Boyton, B. & Hall, D. (2012). Nurse overload: The risks to employee and patients. Retrieved from http://www.confidentvoices.com/2012/10/23/nurse-overload-the-risks-to-employee-and-patient/

Burke, R. (2000). Workaholism in organizations: Psychological and physical well-being consequences. Stress and Health, 16(1), 11-16.

Clark, C. S. (2002). The nursing shortage as a community transformational opportunity. Advances in Nursing Science, 25(1), 18-31.

Clark, C.S. (2010). The nursing shortage as a community transformational opportunity: An update. Advances in Nursing Science, 33(10), 35-52.
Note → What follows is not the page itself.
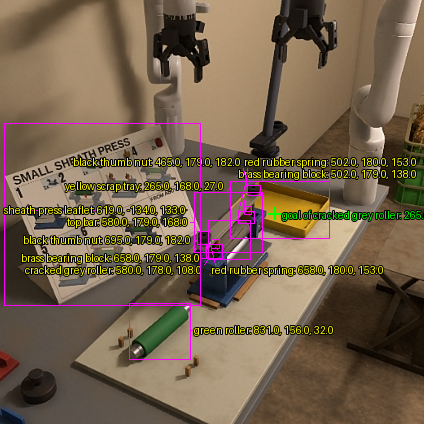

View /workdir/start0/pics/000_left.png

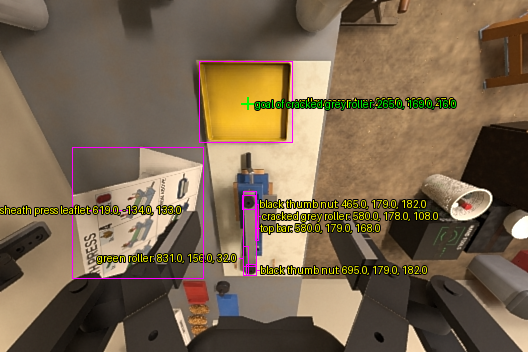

Clark, C.S. (2014). Stress, psychoneuroimmunology, and self-care: What every nurse needs to know. Journal of Nursing and Care, 3, 146.

Laposa, J. M., Alden, L. E., & Fullerton, L. M. (2003). Work stress and post-traumatic stress disorder in ED nurses/personnel. Journal of Emergency Nursing, 29(1), 23-28.

Letvak, S., Ruhm, C. & Lane, S. (2011). The impact of nurses’ health on productivity and quality of care. Journal of Nursing Administration, 41(4), 162-7.